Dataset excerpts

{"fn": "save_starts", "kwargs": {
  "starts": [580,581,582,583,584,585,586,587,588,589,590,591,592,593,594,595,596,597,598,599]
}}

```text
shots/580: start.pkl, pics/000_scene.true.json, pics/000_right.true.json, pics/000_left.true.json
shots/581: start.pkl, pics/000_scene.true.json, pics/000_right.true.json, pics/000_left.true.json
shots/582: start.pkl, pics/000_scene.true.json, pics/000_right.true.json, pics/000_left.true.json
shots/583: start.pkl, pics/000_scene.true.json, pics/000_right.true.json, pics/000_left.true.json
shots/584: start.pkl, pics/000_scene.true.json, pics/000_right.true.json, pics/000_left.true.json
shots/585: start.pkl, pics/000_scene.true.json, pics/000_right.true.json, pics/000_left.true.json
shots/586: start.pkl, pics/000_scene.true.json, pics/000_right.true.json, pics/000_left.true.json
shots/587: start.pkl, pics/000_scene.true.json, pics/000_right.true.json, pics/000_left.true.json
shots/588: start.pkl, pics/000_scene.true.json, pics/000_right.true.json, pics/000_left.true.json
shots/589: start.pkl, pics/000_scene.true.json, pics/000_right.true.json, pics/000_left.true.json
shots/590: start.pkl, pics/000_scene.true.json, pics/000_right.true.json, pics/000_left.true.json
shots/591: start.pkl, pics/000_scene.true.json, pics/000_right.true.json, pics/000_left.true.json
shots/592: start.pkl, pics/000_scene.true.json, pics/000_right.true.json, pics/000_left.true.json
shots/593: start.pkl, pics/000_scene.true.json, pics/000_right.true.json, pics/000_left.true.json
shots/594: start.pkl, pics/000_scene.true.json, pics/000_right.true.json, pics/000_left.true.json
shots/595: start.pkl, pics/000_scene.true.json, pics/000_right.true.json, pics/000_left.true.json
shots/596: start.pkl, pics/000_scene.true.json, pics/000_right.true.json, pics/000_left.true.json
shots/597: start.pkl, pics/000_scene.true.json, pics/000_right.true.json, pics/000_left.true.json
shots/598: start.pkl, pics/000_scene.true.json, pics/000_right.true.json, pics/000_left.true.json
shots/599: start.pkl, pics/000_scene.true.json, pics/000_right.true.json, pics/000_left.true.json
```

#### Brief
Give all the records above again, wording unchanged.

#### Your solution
{"fn": "save_starts", "kwargs": {
  "starts": [580,581,582,583,584,585,586,587,588,589,590,591,592,593,594,595,596,597,598,599]
}}

```text
shots/580: start.pkl, pics/000_scene.true.json, pics/000_right.true.json, pics/000_left.true.json
shots/581: start.pkl, pics/000_scene.true.json, pics/000_right.true.json, pics/000_left.true.json
shots/582: start.pkl, pics/000_scene.true.json, pics/000_right.true.json, pics/000_left.true.json
shots/583: start.pkl, pics/000_scene.true.json, pics/000_right.true.json, pics/000_left.true.json
shots/584: start.pkl, pics/000_scene.true.json, pics/000_right.true.json, pics/000_left.true.json
shots/585: start.pkl, pics/000_scene.true.json, pics/000_right.true.json, pics/000_left.true.json
shots/586: start.pkl, pics/000_scene.true.json, pics/000_right.true.json, pics/000_left.true.json
shots/587: start.pkl, pics/000_scene.true.json, pics/000_right.true.json, pics/000_left.true.json
shots/588: start.pkl, pics/000_scene.true.json, pics/000_right.true.json, pics/000_left.true.json
shots/589: start.pkl, pics/000_scene.true.json, pics/000_right.true.json, pics/000_left.true.json
shots/590: start.pkl, pics/000_scene.true.json, pics/000_right.true.json, pics/000_left.true.json
shots/591: start.pkl, pics/000_scene.true.json, pics/000_right.true.json, pics/000_left.true.json
shots/592: start.pkl, pics/000_scene.true.json, pics/000_right.true.json, pics/000_left.true.json
shots/593: start.pkl, pics/000_scene.true.json, pics/000_right.true.json, pics/000_left.true.json
shots/594: start.pkl, pics/000_scene.true.json, pics/000_right.true.json, pics/000_left.true.json
shots/595: start.pkl, pics/000_scene.true.json, pics/000_right.true.json, pics/000_left.true.json
shots/596: start.pkl, pics/000_scene.true.json, pics/000_right.true.json, pics/000_left.true.json
shots/597: start.pkl, pics/000_scene.true.json, pics/000_right.true.json, pics/000_left.true.json
shots/598: start.pkl, pics/000_scene.true.json, pics/000_right.true.json, pics/000_left.true.json
shots/599: start.pkl, pics/000_scene.true.json, pics/000_right.true.json, pics/000_left.true.json
```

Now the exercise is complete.